BioTechnology Institute, University of Minnesota, St. Paul, MN, USA.
J Appl Microbiol. 2013 Nov;115(5):1147-58. doi: 10.1111/jam.12323. Epub 2013 Aug 28.
A next-generation, Illumina-based sequencing approach was used to characterize the bacterial community at ten sites along the Upper Mississippi River to evaluate shifts in the community potentially resulting from upstream inputs and land use changes. Furthermore, methodological parameters including filter size, sample volume and sample reproducibility were evaluated to determine the best sampling practices for community characterization.
Community structure and diversity in the river was determined using Illumina next-generation sequencing technology and the V6 hypervariable region of 16S rDNA. A total of 16,400 operational taxonomic units (OTUs) were observed (4594 ± 824 OTUs per sample). Proteobacteria, Actinobacteria, Bacteroidetes, Cyanobacteria and Verrucomicrobia accounted for 93.6 ± 1.3% of all sequence reads, and 90.5 ± 2.5% belonged to OTUs shared among all sites (n = 552). Among nonshared sequence reads at each site, 33-49% were associated with potentially anthropogenic impacts upstream of the second sampling site. Alpha diversity decreased with distance from the pristine headwaters, while rainfall and pH were positively correlated with diversity. Replication and smaller filter pore sizes minimally influenced the characterization of community structure.
Shifts in community structure are related to changes in the relative abundance, rather than presence/absence of OTUs, suggesting a 'core bacterial community' is present throughout the Upper Mississippi River.
This study is among the first to characterize a large riverine bacterial community using a next-generation-sequencing approach and demonstrates that upstream influences and potentially anthropogenic impacts can influence the presence and relative abundance of OTUs downstream resulting in significant variation in community structure.
采用基于 Illumina 的新一代测序方法,对密西西比河上游的十个地点的细菌群落进行特征描述,以评估群落的变化是否是由于上游输入和土地利用变化所致。此外,还评估了包括滤器尺寸、样品体积和样品重现性在内的方法参数,以确定群落特征描述的最佳采样方法。

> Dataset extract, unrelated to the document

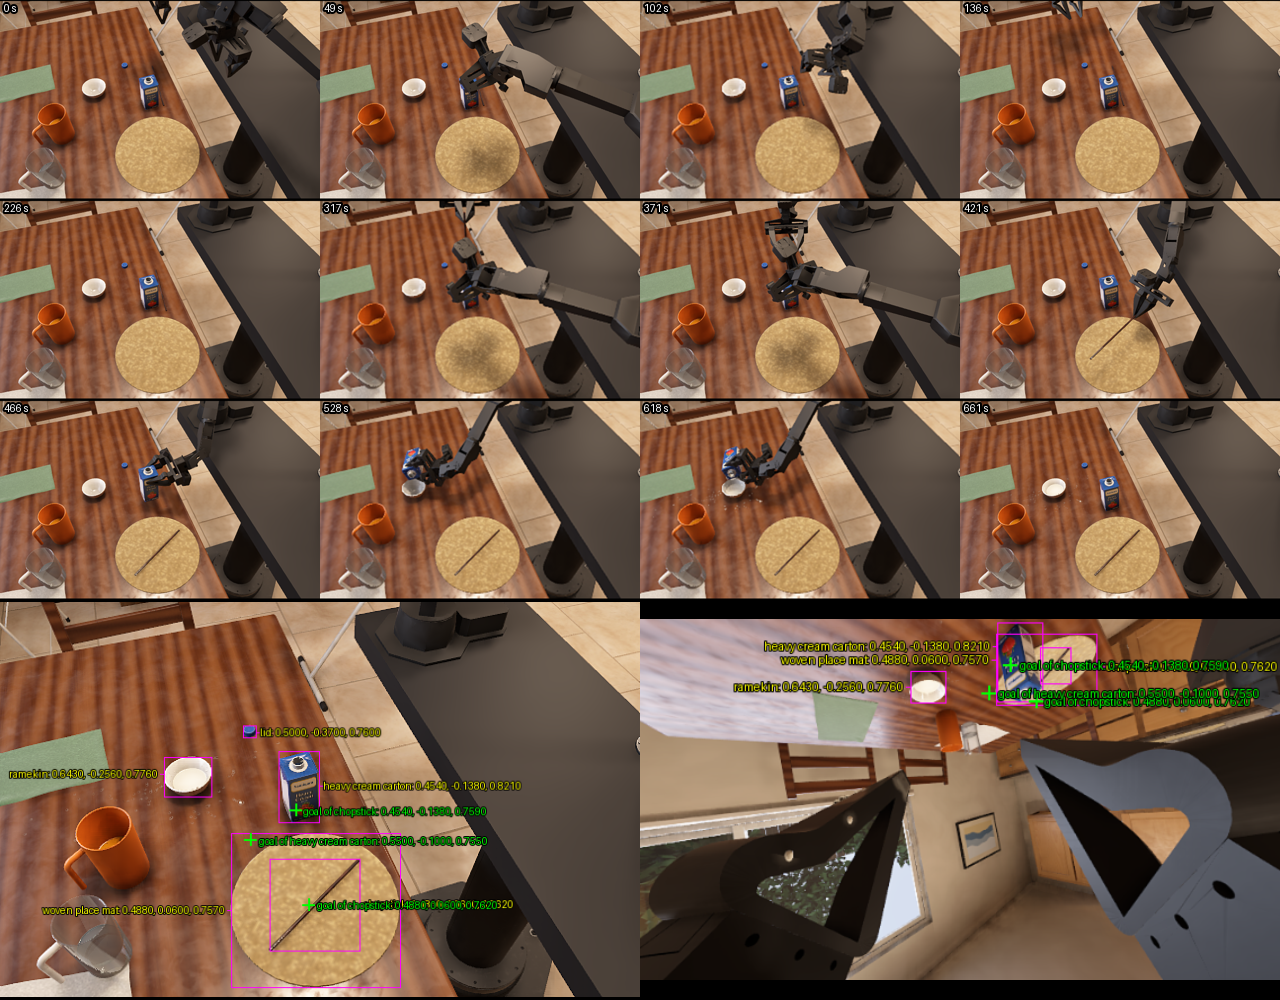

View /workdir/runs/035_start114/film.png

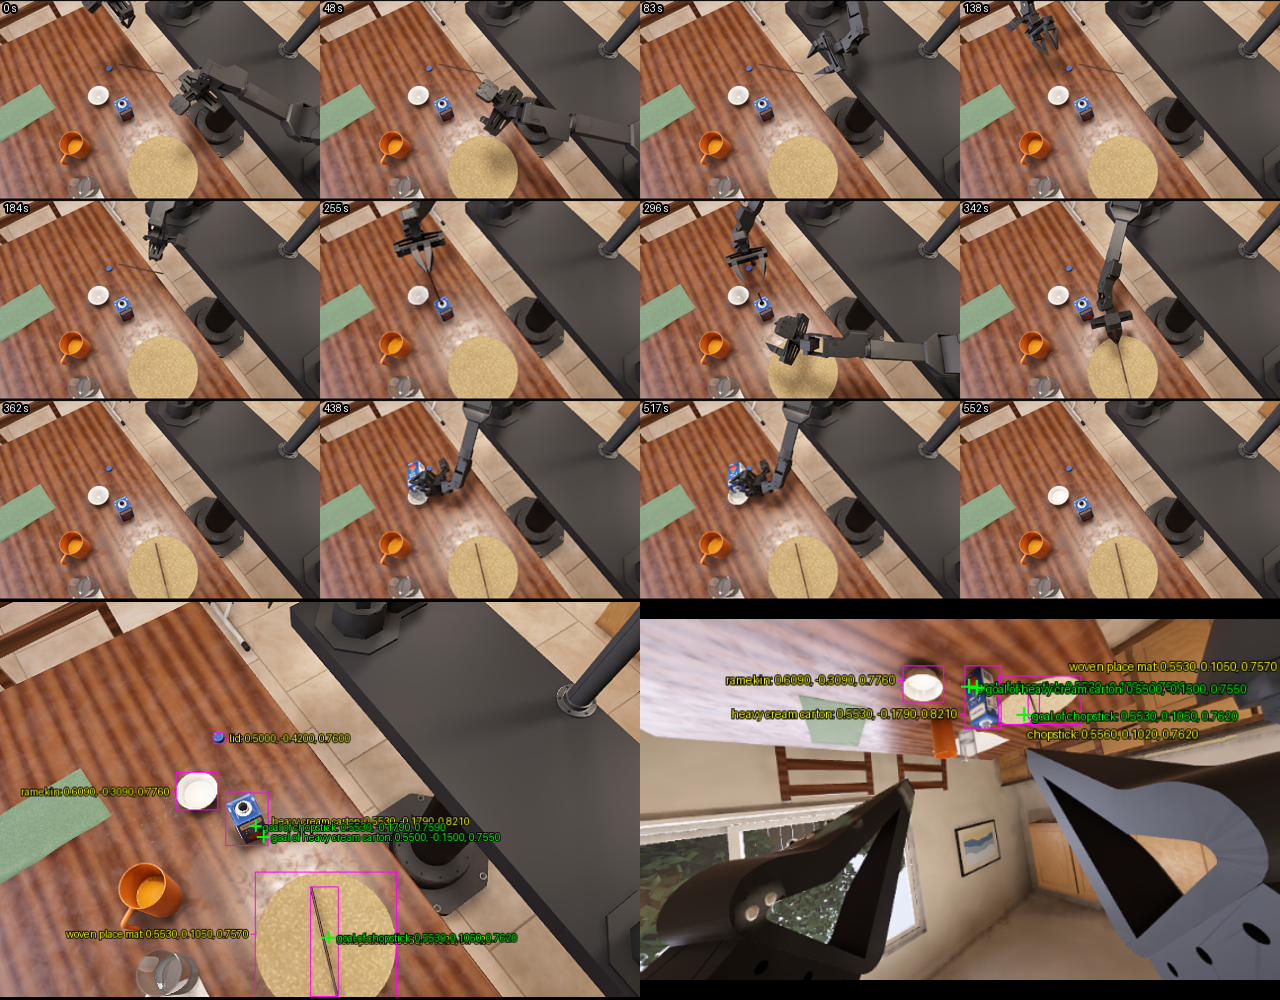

使用 Illumina 新一代测序技术和 16S rDNA 的 V6 高变区来确定河流中的群落结构和多样性。共观察到 16400 个操作分类单元(OTU)(每个样本 4594 ± 824 OTU)。变形菌门、放线菌门、拟杆菌门、蓝细菌门和疣微菌门占所有序列读取的 93.6 ± 1.3%,90.5 ± 2.5%属于所有站点共有的 OTU(n = 552)。在每个站点的非共享序列读取中,33-49%与第二采样点上游潜在的人为影响有关。从原始源头开始,群落结构的多样性随着距离的增加而减少,而降雨量和 pH 值与多样性呈正相关。复制和较小的滤器孔径最小地影响群落结构的特征描述。
群落结构的变化与 OTU 的相对丰度变化有关,而不是与 OTU 的存在/不存在有关,这表明“核心细菌群落”存在于密西西比河的整个流域。
本研究是首次使用新一代测序方法对大型河流细菌群落进行特征描述的研究之一,表明上游的影响和潜在的人为影响会影响下游 OTU 的存在和相对丰度,从而导致群落结构发生显著变化。